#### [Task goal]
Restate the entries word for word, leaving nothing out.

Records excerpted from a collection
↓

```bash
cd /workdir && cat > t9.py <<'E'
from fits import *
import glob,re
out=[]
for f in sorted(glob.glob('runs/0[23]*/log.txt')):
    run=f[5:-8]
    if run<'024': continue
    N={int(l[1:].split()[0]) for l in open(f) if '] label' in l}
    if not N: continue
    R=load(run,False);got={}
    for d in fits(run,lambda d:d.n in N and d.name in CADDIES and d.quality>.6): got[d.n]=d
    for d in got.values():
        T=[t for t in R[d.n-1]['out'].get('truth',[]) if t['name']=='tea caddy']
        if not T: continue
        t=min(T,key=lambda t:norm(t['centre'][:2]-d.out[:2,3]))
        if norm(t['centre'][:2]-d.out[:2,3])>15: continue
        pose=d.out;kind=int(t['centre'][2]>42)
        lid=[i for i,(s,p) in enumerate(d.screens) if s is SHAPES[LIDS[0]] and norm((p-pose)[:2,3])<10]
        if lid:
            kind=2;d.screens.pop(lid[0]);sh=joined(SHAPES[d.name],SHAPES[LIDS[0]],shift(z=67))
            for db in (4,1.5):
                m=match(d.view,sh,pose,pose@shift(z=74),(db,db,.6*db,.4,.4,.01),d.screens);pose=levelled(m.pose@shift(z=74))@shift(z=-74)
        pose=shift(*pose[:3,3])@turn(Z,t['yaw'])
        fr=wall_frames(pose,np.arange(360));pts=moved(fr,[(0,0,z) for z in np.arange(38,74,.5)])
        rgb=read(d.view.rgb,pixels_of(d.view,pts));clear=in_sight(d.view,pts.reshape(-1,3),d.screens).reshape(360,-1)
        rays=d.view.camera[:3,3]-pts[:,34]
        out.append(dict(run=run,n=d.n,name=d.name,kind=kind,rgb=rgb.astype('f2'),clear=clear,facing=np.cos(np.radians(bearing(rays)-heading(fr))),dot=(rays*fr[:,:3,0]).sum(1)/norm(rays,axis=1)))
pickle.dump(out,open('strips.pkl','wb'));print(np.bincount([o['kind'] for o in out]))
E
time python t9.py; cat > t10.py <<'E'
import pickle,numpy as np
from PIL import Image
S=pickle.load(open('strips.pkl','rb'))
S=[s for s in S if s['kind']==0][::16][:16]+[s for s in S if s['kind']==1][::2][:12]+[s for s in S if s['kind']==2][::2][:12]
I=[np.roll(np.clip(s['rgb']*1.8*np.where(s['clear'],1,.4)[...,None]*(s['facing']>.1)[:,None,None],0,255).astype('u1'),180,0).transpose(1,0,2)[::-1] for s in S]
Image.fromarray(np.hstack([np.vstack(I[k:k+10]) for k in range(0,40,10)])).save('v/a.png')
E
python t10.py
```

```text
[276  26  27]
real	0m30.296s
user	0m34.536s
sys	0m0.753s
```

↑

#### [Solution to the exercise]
```bash
cd /workdir && cat > t9.py <<'E'
from fits import *
import glob,re
out=[]
for f in sorted(glob.glob('runs/0[23]*/log.txt')):
    run=f[5:-8]
    if run<'024': continue
    N={int(l[1:].split()[0]) for l in open(f) if '] label' in l}
    if not N: continue
    R=load(run,False);got={}
    for d in fits(run,lambda d:d.n in N and d.name in CADDIES and d.quality>.6): got[d.n]=d
    for d in got.values():
        T=[t for t in R[d.n-1]['out'].get('truth',[]) if t['name']=='tea caddy']
        if not T: continue
        t=min(T,key=lambda t:norm(t['centre'][:2]-d.out[:2,3]))
        if norm(t['centre'][:2]-d.out[:2,3])>15: continue
        pose=d.out;kind=int(t['centre'][2]>42)
        lid=[i for i,(s,p) in enumerate(d.screens) if s is SHAPES[LIDS[0]] and norm((p-pose)[:2,3])<10]
        if lid:
            kind=2;d.screens.pop(lid[0]);sh=joined(SHAPES[d.name],SHAPES[LIDS[0]],shift(z=67))
            for db in (4,1.5):
                m=match(d.view,sh,pose,pose@shift(z=74),(db,db,.6*db,.4,.4,.01),d.screens);pose=levelled(m.pose@shift(z=74))@shift(z=-74)
        pose=shift(*pose[:3,3])@turn(Z,t['yaw'])
        fr=wall_frames(pose,np.arange(360));pts=moved(fr,[(0,0,z) for z in np.arange(38,74,.5)])
        rgb=read(d.view.rgb,pixels_of(d.view,pts));clear=in_sight(d.view,pts.reshape(-1,3),d.screens).reshape(360,-1)
        rays=d.view.camera[:3,3]-pts[:,34]
        out.append(dict(run=run,n=d.n,name=d.name,kind=kind,rgb=rgb.astype('f2'),clear=clear,facing=np.cos(np.radians(bearing(rays)-heading(fr))),dot=(rays*fr[:,:3,0]).sum(1)/norm(rays,axis=1)))
pickle.dump(out,open('strips.pkl','wb'));print(np.bincount([o['kind'] for o in out]))
E
time python t9.py; cat > t10.py <<'E'
import pickle,numpy as np
from PIL import Image
S=pickle.load(open('strips.pkl','rb'))
S=[s for s in S if s['kind']==0][::16][:16]+[s for s in S if s['kind']==1][::2][:12]+[s for s in S if s['kind']==2][::2][:12]
I=[np.roll(np.clip(s['rgb']*1.8*np.where(s['clear'],1,.4)[...,None]*(s['facing']>.1)[:,None,None],0,255).astype('u1'),180,0).transpose(1,0,2)[::-1] for s in S]
Image.fromarray(np.hstack([np.vstack(I[k:k+10]) for k in range(0,40,10)])).save('v/a.png')
E
python t10.py
```

```text
[276  26  27]
real	0m30.296s
user	0m34.536s
sys	0m0.753s
```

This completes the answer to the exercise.